Mayor Bill de Blasio has made affordable housing

Mayor Bill de Blasio has made affordable housing a priority for his administration. Photo Credit: Getty Images / Hilary Swift-Pool

Affordable housing in New York is a complex topic, but it's something Mayor Bill de Blasio has spoken about quite often. He proposed a 10-year plan that has a number of proposals and reforms. 

Two of the most talked about reforms are the Mandatory Inclusionary Housing program and the Zoning for Quality and Affordability plan, which passed the necessary vote in City Council in March.

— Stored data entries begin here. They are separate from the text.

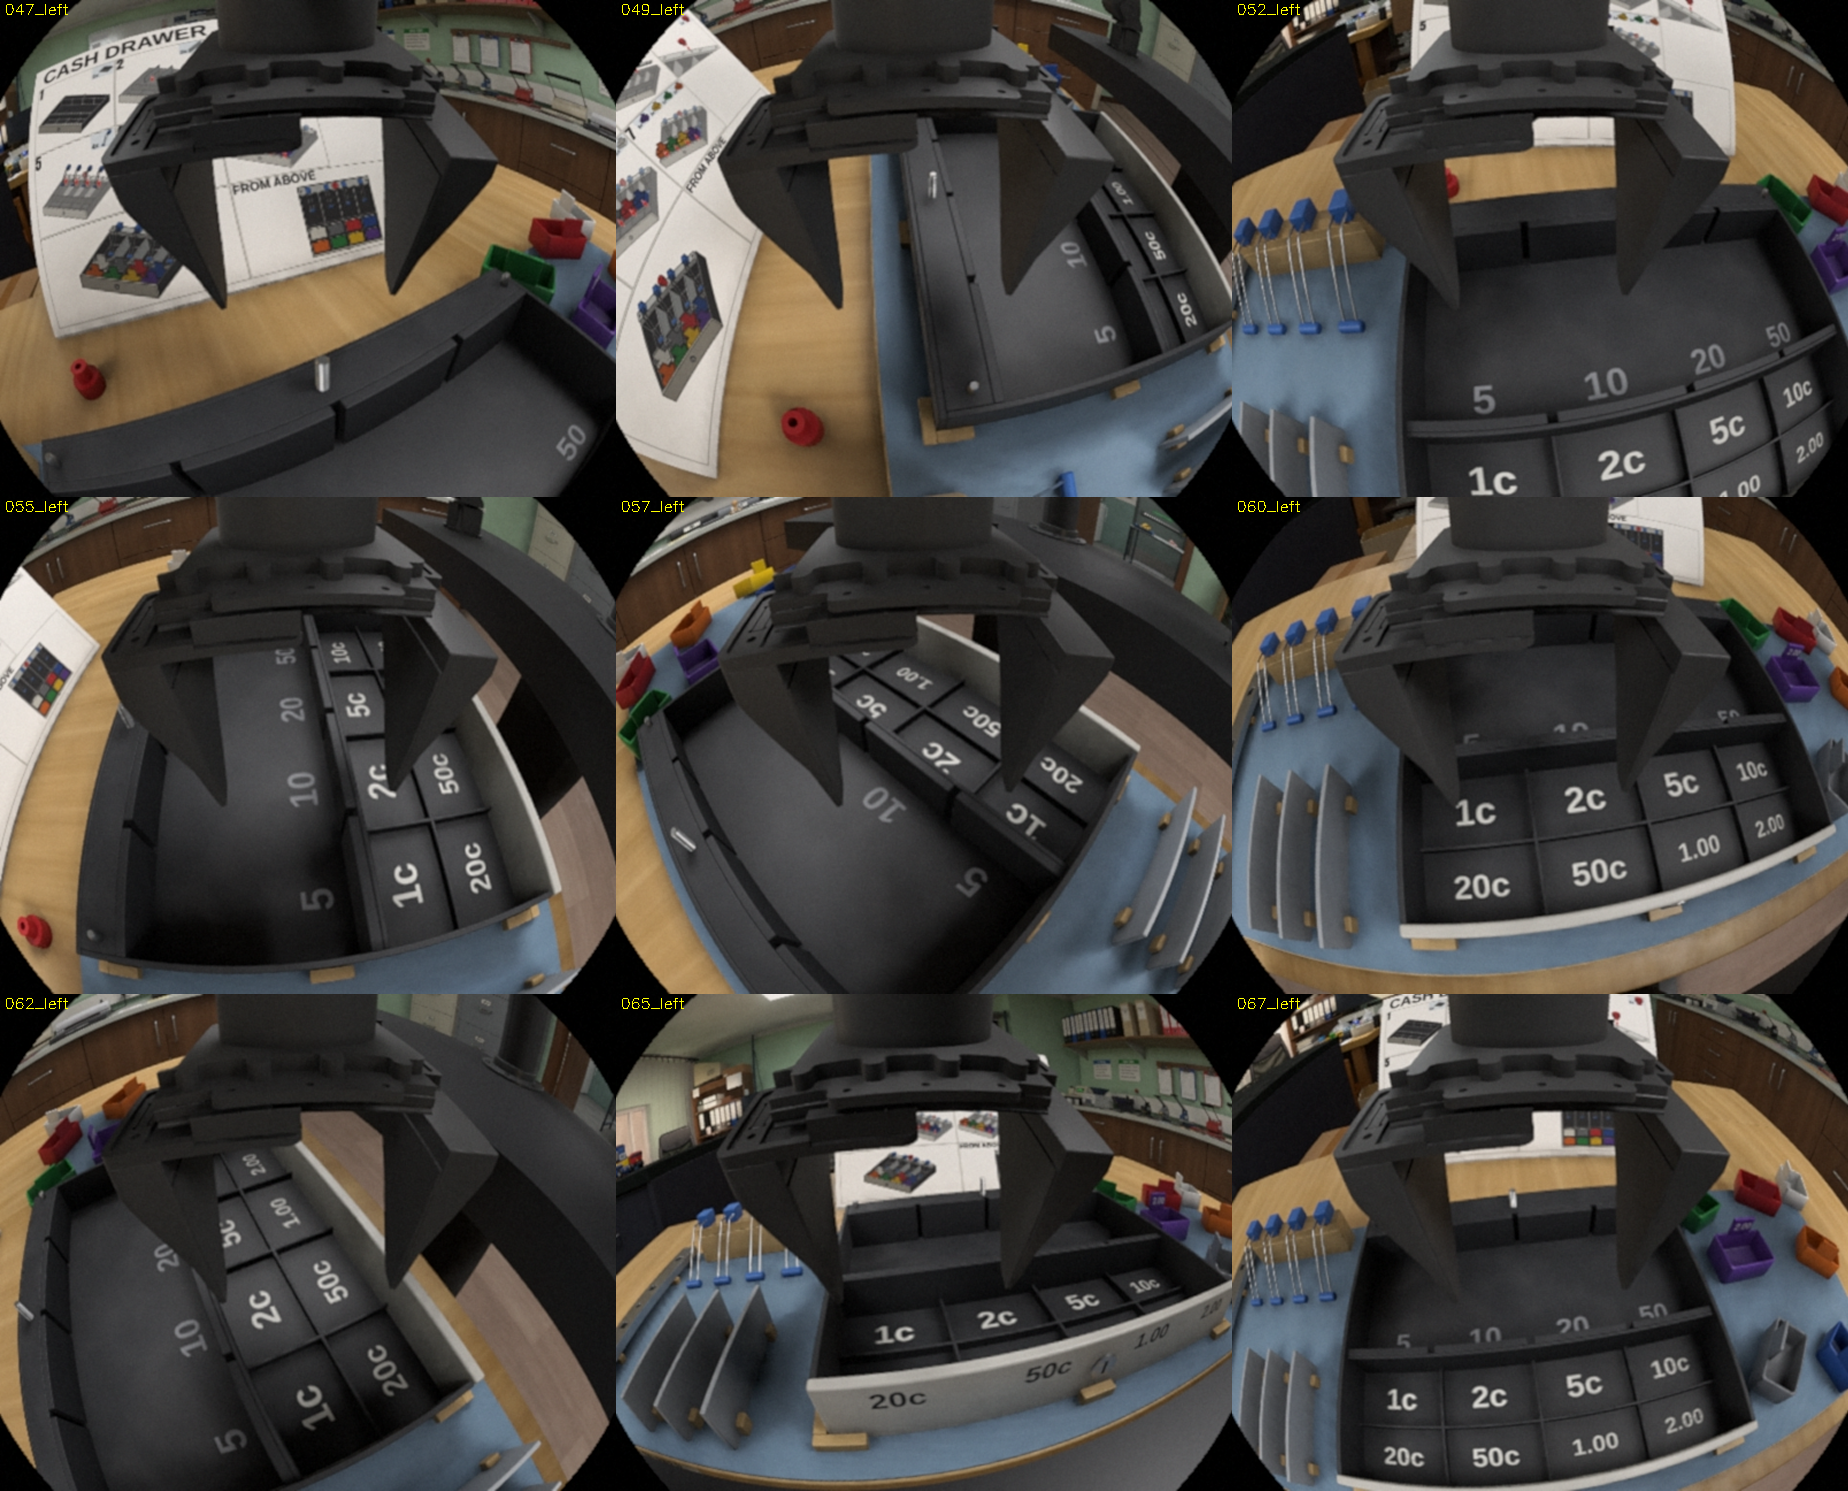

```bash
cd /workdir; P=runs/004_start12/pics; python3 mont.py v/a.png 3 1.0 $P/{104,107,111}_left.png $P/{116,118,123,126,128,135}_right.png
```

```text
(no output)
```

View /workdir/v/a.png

Here is a breakdown of some of the goals and proposals of the mayor's plan:

What is the goal of the plan?

De Blasio’s goal is to create and preserve 200,000 units of affordable housing throughout the five boroughs over 10 years. Of the 200,000, 60%, or 120,000, will be from preservation and 40%, or 80,000, will be new construction, according to the plan.

How does the city define affordable housing?

The city decides what is affordable based on a household’s percentage of the area median income. In 2015, the AMI for a family of four in New York City was $86,300. How much less or more your family’s income is than the AMI will determine your affordable monthly rent.

For example, if the income of a household of four falls in the 51% to 80% of AMI, that family would be considered “Low Income.” The city estimates that the income would be between $41,951 and $67,120 annually, and an affordable rent would be $1,050 to $1,678 each month. The mayor’s plan includes a chart showing the income levels and corresponding affordable rent on page 6.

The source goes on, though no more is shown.